Of course, it might be a different story if Suu Kyi better balanced her constant attacks on the political authorities for a change that would benefit her with a much more rigorous use of her Nobel-enhanced moral authority for change that would benefit others. But as all those negative headlines indicate, that has not happened. Summing up the essential problem, journalist Jane Perlez observed of the criticism last November that Suu Kyi "has hesitated to take on many of her country's biggest issues ... and has failed those who expected a staunch human right advocate."
Since joining parliament, Suu Kyi has rarely spoken out against the government's ongoing violence against rebels in northern Kachin State -- part of a festering, 70-year war between Myanmar's military and its 135 ethnic minority groups. Her complete silence on atrocities being committed against more than one million Rohingya Muslims - who are being herded into squalid camps by the Buddhist majority in western Rakhine state -- has drawn outrage from human rights advocates. Yet, when Human Rights Watch came to Myanmar in January, she said she was too busy to meet with them. Last month, she even threatened legal action against an NLD member for supporting student protests against a controversial proposal to decentralize the education system, leading one publication to ask if she "turned her back on Burma's student protesters."
In one high-profile case where protesters were attacked by police for protesting a copper mine, Suu Kyi sided with elites and company officials. She has yet to raise her voice on a constitutional issue that will likely dominate discussion in 2016, which is the movement toward a federalist system of government that solidifies a cease-fire agreement signed this month between the government and 16 armed ethnic groups and grants minorities some degree of autonomy -- without which Myanmar will never be a real country.

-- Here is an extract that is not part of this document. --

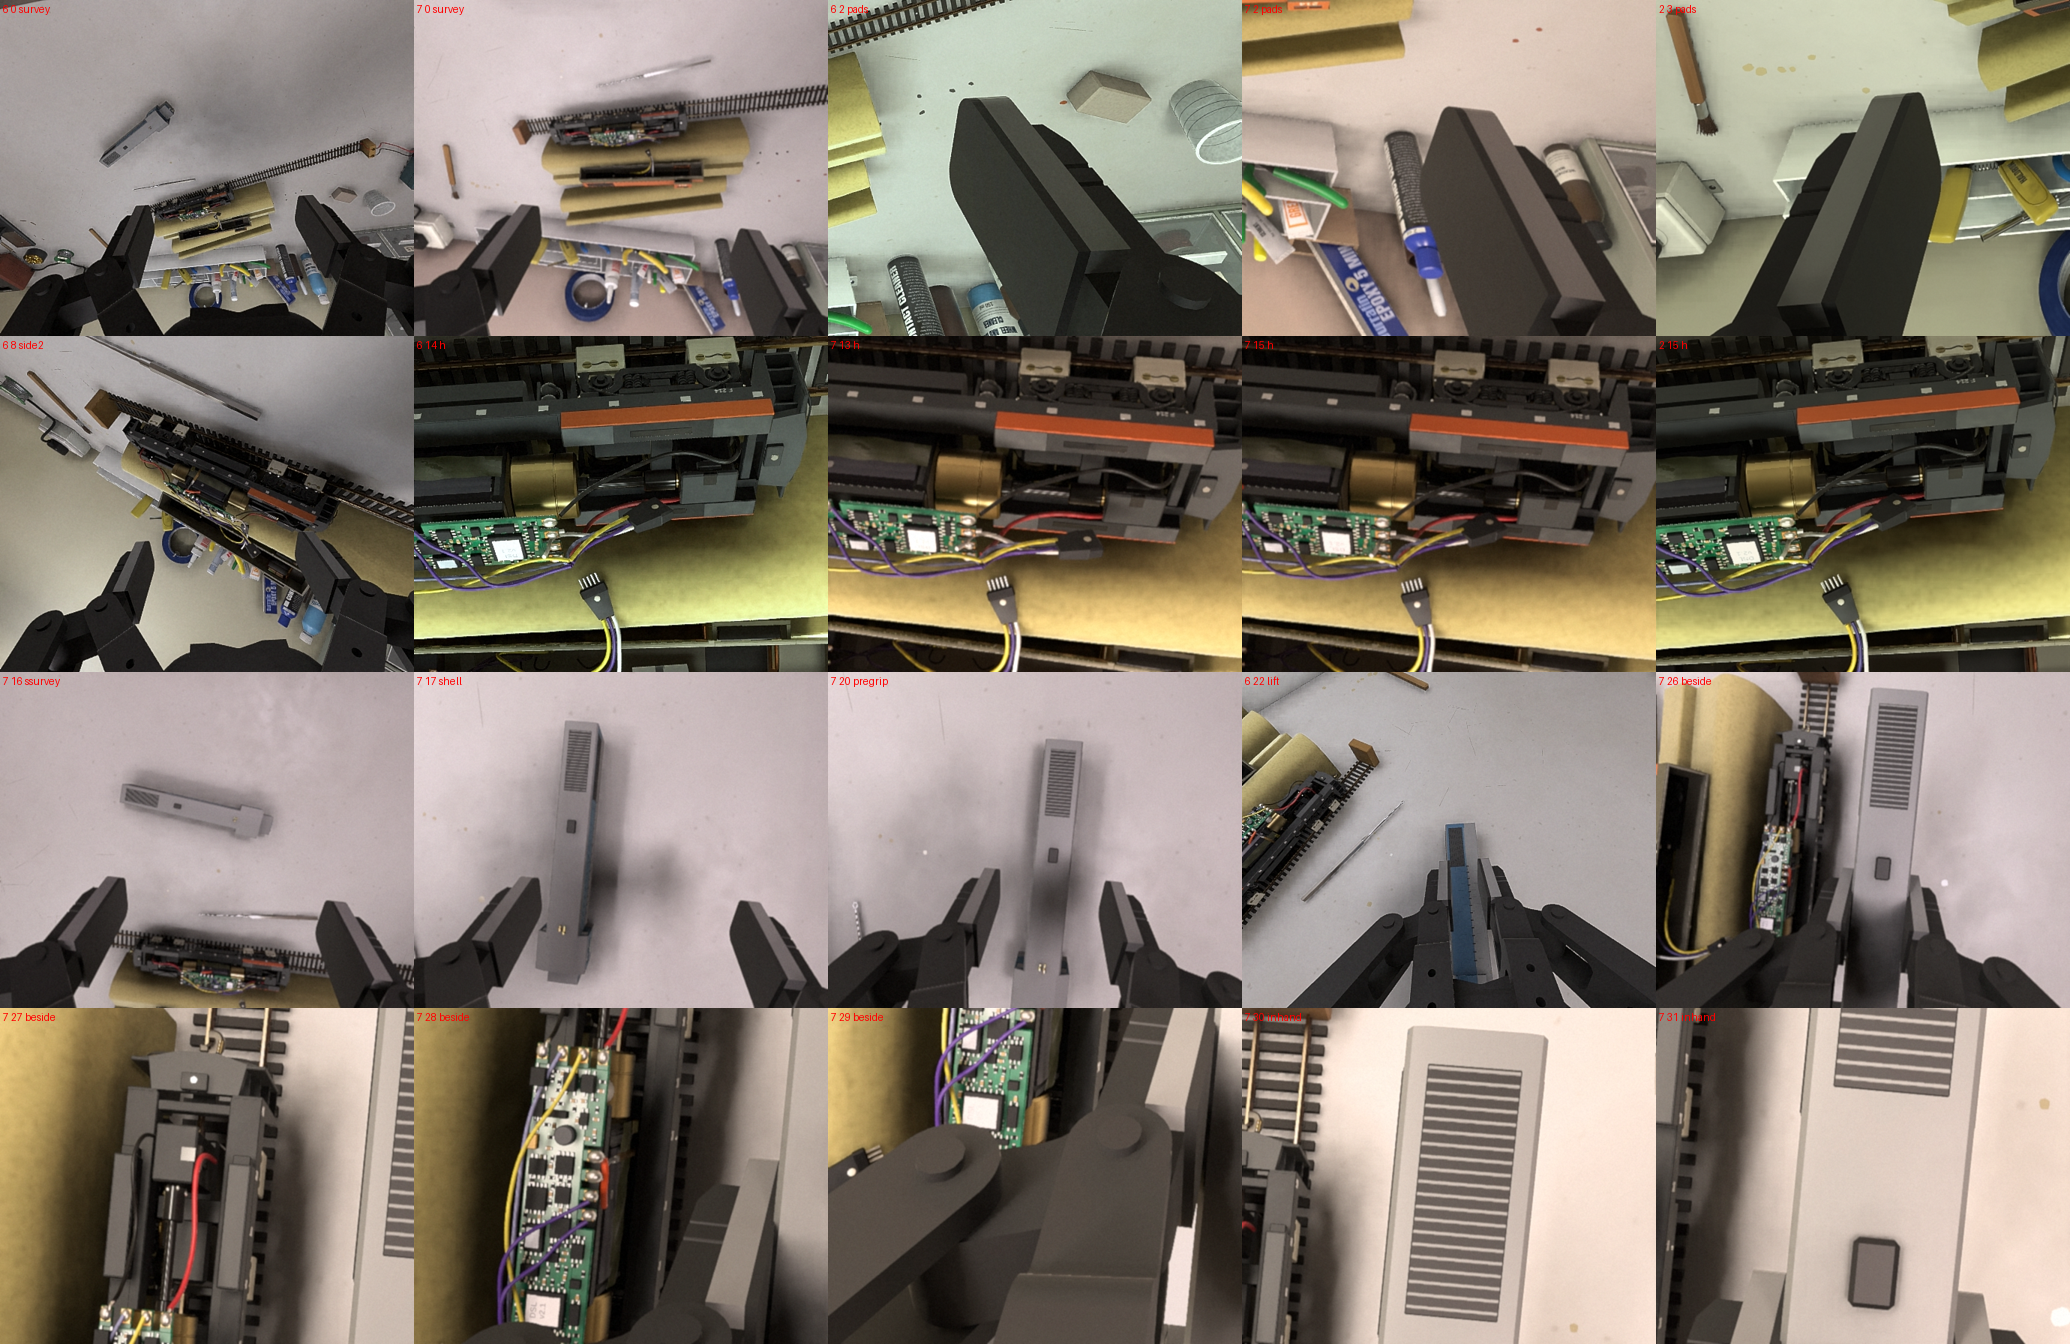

The disappointment felt by many former supporters was summed up by lawmaker U Thein Nyunt, who told a journalist last year, "We've followed her leadership for two decades, but she's failed to get any results for her country. It is obvious now that she is not considering the people, but only her own power."
Like The Candidate, The Lady still uses the image of her father as often as possible. But maybe, deep in her heart, she believes that she'll never be in a position to make real change until she's President. Maybe being hailed as her nation's savior is more pressure than she, or many of us, could live up to. Or maybe the substance of Aung San Suu Kyi never really matched the symbol -- and the West would do well to see that Myanmar is much more than The Lady.
Stanley Weiss, a global mining executive and founder of Washington-based Business Executives for National Security, has been widely published on domestic and international issues for three decades.